In terms of how Sessions used Romans 13, there are a couple of very ugly precedents for that.

“There are two dominant places in American history when Romans 13 is invoked,” said John Fea, a professor of American history at Messiah College in Pennsylvania. “One is during the American Revolution [when] it was invoked by loyalists, those who opposed the American Revolution.”

The other, Fea said, “is in the 1840s and 1850s, when Romans 13 is invoked by defenders of the South or defenders of slavery to ward off abolitionists who believed that slavery is wrong. I mean, this is the same argument that Southern slaveholders and the advocates of a Southern way of life made.”

Yoni Applebaum explained that the use of Romans 13 to justify slavery has another thing in common with the administration’s current policy.

Abolitionists of the era argued that slavery was unconscionably cruel; in particular, they pointed to the forcible separation of families as running counter to God’s law. Apologists for slavery recognized the strength of the claim…In response, defenders of slavery insisted on the duty to abide by the law—including the Fugitive Slave Act. They cited verses which stressed this duty, Romans 13:1 prominent among them.

Persisting beyond the end of the Civil War was the policy of separating Native American children from their parents and putting them in boarding schools. I haven’t seen an example of anyone using Romans 13 to justify that practice, but the schools were run by Christian missionaries who were asked to “civilize” and “Christianize” the children.

I’m also reminded of the letter Martin Luther King, Jr. wrote from a Birmingham jail. It was in response to criticism he had received from white clergymen over the activities of nonviolent resistance. We don’t know if they actually quoted the verse from Romans 13, but it is clear that they were critical of the fact that laws were being broken, because a justification for doing so made up a large portion of what King wrote. He said that there are two types of laws: just and unjust.

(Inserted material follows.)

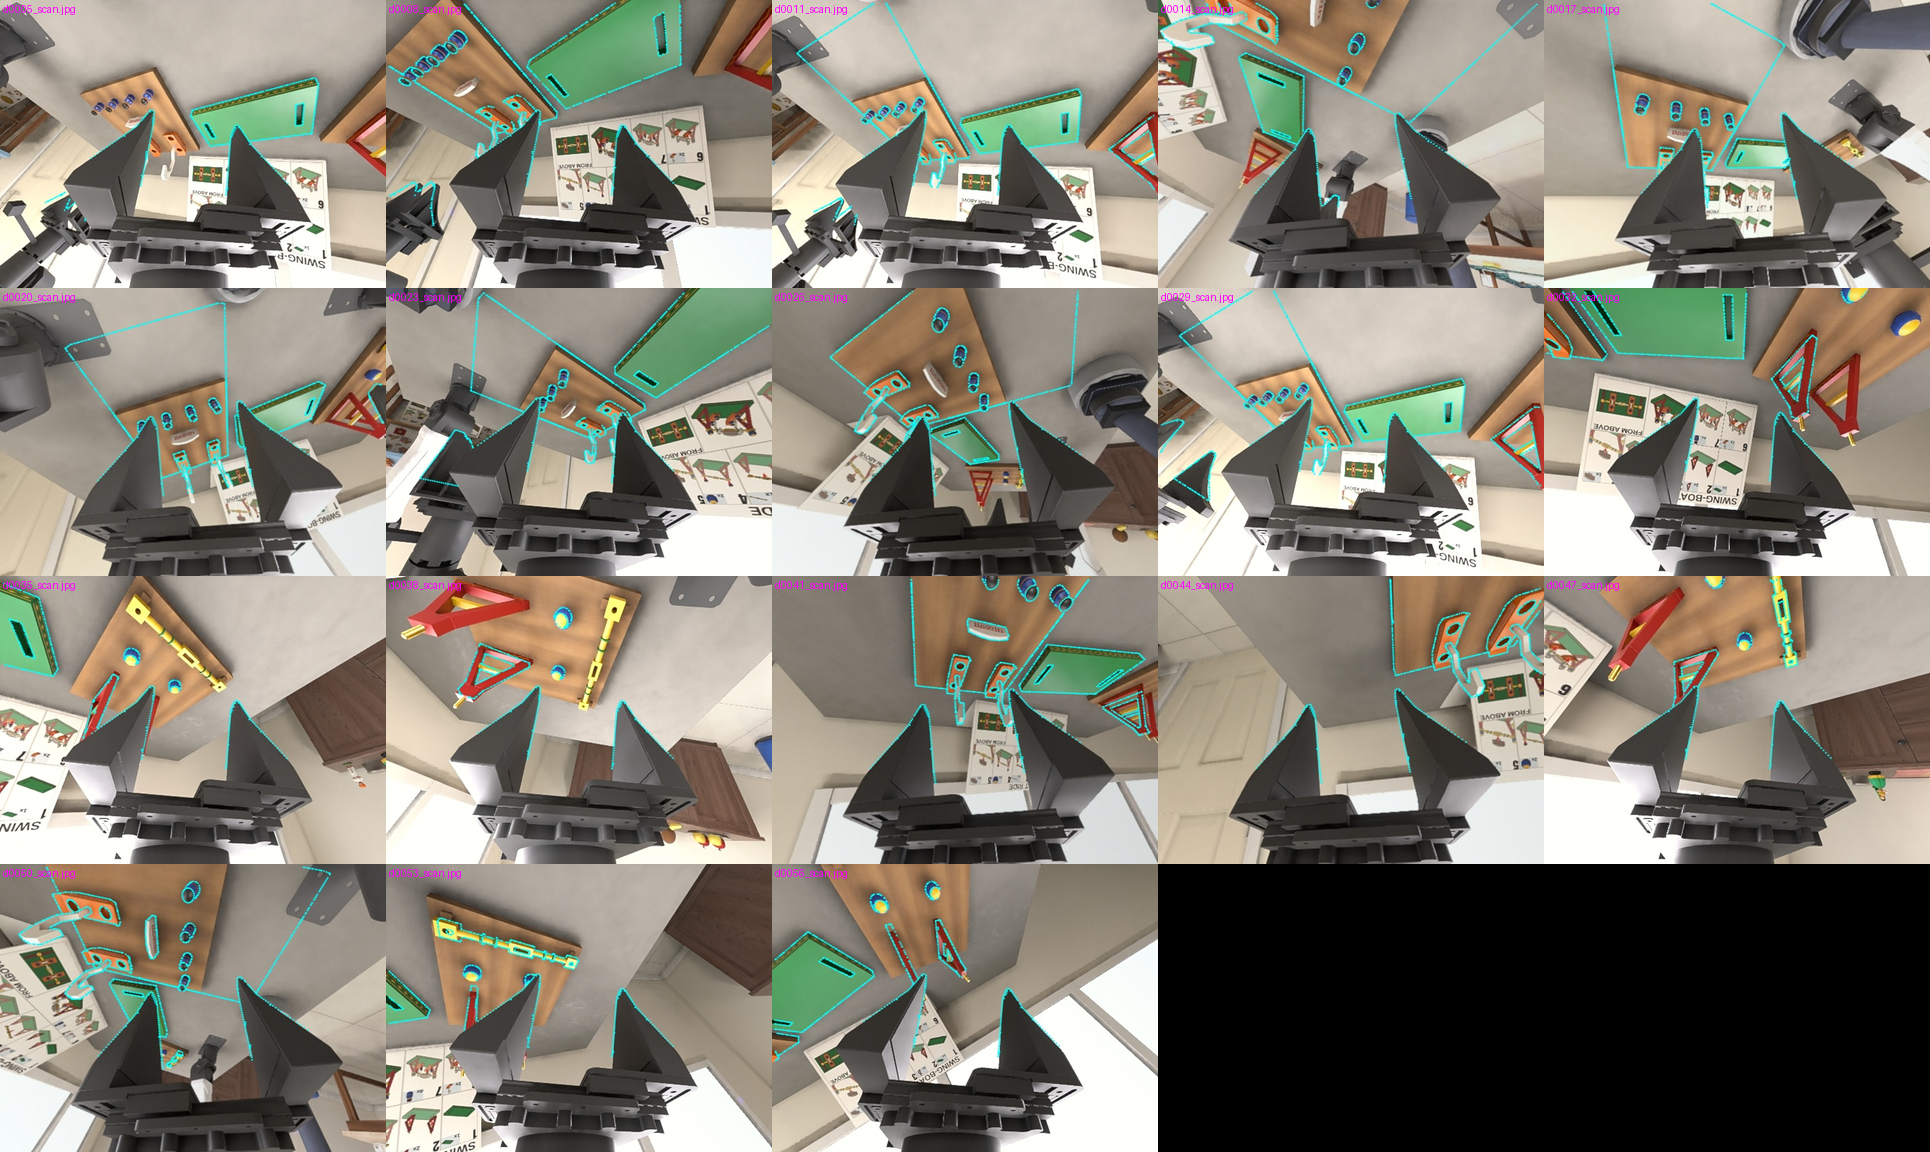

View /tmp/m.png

How does one determine whether a law is just or unjust? A just law is a man-made code that squares with the moral law or the law of God. An unjust law is a code that is out of harmony with the moral law. To put it in the terms of St. Thomas Aquinas: An unjust law is a human law that is not rooted in eternal law and natural law. Any law that uplifts human personality is just. Any law that degrades human personality is unjust.

Martin Luther King is on much firmer theological ground than Jeff Sessions. It is interesting to note that the Apostle Paul, who wrote the book of Romans, spent a fair amount of time in jail—which suggests that he occasionally disobeyed unjust laws. Sessions also seemed to ignore that Paul went on in that chapter of Romans to say that, “love is the fulfilling of the law.” It seems to me that a pretty good definition of “love” would be, as MLK wrote, anything that uplifts the human personality. That is the essence of what is recorded in the Gospels about the message of Jesus, who was constantly questioned by the Pharisees because he didn’t adhere to their legalistic interpretation of scripture.

Teacher, which is the greatest commandment in the Law?”

Jesus replied: “‘Love the Lord your God with all your heart and with all your soul and with all your mind. This is the first and greatest commandment. And the second is like it: ‘Love your neighbor as yourself.” All the Law and the Prophets hang on these two commandments.” Matthew 22:36-40

By quoting the Bible to justify the disgusting practice of separating children from their parents, AG Sessions aligns himself with a whole host of deplorably racist practices throughout this country’s history. For those who have actually paid attention to what the Bible says, he also undermines the central message of the gospel. There is nothing even remotely moral about what he’s doing.